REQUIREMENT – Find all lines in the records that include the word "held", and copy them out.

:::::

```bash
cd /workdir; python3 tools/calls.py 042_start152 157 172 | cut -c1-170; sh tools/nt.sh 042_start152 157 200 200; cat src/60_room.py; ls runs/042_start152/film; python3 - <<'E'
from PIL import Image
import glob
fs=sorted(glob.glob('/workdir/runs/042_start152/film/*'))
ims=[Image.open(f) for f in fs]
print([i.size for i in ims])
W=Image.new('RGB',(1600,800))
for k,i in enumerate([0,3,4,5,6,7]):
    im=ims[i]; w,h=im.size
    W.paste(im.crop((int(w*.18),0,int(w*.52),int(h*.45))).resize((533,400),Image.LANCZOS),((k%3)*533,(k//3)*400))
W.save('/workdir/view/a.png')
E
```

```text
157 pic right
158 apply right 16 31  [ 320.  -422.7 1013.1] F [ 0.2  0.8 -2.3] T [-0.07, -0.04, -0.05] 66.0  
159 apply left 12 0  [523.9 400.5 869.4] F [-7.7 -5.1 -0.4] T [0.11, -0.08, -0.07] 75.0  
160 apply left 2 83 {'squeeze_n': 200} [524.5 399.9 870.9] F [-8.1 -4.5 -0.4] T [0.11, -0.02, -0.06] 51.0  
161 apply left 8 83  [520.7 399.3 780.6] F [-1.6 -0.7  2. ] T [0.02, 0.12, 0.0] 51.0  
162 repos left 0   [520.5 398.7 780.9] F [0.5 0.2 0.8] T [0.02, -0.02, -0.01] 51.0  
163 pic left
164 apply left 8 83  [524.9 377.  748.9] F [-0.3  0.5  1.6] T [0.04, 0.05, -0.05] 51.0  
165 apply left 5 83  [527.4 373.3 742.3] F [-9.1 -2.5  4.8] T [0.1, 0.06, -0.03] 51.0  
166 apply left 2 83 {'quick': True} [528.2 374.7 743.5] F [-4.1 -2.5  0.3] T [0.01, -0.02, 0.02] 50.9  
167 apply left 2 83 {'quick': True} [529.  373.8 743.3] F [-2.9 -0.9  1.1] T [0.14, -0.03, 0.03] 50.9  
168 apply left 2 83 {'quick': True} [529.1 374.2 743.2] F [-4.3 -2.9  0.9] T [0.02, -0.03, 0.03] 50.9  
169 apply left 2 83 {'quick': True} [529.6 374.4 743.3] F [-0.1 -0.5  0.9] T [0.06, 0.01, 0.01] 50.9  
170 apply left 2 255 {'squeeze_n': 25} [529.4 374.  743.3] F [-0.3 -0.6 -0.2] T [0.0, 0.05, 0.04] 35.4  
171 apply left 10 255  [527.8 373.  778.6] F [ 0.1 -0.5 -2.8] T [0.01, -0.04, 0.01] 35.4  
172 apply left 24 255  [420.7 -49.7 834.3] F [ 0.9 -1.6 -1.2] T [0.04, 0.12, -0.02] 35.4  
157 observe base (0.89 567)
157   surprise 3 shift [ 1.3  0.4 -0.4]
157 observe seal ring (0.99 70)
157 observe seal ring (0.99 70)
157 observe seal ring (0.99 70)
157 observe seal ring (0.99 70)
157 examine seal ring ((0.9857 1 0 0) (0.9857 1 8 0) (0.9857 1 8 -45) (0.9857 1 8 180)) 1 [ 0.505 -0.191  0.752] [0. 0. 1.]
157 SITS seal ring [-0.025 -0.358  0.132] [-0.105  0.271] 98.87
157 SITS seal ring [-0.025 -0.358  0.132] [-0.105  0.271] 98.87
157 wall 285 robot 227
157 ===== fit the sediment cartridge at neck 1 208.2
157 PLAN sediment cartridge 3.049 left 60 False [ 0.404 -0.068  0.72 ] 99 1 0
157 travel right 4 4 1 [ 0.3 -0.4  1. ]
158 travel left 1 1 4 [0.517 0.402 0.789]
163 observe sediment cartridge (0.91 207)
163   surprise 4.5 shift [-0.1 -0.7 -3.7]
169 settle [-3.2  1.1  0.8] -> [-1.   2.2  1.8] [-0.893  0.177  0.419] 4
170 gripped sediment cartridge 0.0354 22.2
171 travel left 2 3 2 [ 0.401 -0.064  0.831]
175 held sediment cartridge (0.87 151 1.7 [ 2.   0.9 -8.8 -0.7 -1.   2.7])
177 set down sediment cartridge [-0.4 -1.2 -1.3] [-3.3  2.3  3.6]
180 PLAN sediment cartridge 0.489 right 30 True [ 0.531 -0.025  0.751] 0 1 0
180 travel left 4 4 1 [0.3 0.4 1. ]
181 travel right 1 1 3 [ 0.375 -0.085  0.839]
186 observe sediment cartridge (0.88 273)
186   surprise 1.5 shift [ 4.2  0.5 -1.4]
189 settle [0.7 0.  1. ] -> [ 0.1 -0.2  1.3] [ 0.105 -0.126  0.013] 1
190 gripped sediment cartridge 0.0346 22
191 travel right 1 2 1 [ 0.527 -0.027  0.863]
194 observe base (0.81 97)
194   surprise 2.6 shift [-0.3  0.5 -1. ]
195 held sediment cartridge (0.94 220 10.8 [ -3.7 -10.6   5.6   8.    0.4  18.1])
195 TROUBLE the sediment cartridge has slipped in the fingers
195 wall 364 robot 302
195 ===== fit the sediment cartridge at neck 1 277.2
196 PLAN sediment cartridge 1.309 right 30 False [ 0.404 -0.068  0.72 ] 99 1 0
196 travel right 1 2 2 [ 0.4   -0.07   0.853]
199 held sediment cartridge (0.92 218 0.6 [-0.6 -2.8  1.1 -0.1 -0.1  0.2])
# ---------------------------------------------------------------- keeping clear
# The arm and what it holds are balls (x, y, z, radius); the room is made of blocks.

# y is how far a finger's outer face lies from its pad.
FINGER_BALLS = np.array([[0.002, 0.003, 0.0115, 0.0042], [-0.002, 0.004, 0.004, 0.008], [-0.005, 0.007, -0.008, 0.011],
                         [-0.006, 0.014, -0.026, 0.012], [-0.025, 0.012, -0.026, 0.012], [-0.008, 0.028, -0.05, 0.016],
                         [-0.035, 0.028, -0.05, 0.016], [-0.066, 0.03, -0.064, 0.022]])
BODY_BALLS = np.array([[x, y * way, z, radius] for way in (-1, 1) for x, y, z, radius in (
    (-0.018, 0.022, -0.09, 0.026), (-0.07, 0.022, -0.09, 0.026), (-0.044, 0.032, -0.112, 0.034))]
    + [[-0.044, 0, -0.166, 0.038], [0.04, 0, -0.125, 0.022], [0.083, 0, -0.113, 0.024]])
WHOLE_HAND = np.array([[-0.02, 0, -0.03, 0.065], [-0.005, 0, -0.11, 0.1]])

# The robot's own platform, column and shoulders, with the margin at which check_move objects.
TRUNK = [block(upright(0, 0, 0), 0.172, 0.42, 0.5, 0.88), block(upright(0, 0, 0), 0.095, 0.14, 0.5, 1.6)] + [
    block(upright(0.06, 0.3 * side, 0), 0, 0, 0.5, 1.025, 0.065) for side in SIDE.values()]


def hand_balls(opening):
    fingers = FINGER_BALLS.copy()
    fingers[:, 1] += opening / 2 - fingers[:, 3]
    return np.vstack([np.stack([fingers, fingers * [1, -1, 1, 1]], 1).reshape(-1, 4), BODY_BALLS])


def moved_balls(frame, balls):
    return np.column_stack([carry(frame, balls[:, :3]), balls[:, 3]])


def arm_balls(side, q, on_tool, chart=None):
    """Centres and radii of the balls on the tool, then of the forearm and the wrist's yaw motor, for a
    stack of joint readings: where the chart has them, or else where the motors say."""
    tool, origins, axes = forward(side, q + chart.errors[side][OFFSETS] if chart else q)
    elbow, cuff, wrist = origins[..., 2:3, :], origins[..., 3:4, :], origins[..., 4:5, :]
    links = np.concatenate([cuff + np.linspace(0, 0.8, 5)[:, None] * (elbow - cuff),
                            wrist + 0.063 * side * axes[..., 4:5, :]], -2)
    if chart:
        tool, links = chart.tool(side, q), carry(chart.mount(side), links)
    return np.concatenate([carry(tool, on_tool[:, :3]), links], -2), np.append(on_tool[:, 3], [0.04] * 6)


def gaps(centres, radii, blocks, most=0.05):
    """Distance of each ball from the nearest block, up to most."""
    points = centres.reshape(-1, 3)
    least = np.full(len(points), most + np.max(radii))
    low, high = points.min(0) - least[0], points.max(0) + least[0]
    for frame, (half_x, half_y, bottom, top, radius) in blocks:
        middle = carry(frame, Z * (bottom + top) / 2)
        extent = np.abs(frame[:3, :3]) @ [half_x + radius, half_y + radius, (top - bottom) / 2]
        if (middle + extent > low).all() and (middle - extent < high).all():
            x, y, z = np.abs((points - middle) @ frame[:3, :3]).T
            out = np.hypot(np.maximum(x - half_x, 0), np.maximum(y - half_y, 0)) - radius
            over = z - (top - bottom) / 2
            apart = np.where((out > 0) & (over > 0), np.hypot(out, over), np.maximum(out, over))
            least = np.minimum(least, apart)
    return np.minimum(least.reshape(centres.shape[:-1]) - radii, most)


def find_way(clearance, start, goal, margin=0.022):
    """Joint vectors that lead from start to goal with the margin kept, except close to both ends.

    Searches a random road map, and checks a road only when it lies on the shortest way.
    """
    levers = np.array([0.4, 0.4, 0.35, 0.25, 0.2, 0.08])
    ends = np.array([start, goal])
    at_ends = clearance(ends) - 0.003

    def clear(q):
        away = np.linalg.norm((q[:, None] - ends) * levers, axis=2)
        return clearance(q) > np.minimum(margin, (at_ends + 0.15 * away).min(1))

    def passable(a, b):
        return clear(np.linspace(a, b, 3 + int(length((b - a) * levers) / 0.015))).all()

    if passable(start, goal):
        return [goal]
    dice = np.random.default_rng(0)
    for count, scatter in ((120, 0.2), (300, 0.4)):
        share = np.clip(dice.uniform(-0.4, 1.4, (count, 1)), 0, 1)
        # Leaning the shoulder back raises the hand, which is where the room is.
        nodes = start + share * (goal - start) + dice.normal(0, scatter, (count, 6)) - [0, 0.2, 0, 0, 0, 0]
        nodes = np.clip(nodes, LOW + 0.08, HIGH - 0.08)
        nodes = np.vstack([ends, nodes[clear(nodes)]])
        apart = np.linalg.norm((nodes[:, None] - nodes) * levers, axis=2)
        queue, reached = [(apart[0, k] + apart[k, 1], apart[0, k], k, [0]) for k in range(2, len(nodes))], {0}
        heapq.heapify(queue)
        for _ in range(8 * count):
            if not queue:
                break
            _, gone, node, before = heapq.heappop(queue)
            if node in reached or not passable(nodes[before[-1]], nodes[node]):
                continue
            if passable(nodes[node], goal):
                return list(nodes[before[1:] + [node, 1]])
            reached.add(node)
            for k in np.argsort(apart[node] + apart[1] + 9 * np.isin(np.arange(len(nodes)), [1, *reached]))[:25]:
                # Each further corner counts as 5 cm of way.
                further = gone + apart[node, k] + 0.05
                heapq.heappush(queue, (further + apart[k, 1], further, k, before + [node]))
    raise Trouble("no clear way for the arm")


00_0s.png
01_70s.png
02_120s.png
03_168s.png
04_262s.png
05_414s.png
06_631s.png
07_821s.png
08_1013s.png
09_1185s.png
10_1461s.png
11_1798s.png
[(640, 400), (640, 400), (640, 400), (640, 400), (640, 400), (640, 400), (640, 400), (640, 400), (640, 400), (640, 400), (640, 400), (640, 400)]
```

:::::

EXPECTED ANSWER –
175 held sediment cartridge (0.87 151 1.7 [ 2.   0.9 -8.8 -0.7 -1.   2.7])
195 held sediment cartridge (0.94 220 10.8 [ -3.7 -10.6   5.6   8.    0.4  18.1])
199 held sediment cartridge (0.92 218 0.6 [-0.6 -2.8  1.1 -0.1 -0.1  0.2])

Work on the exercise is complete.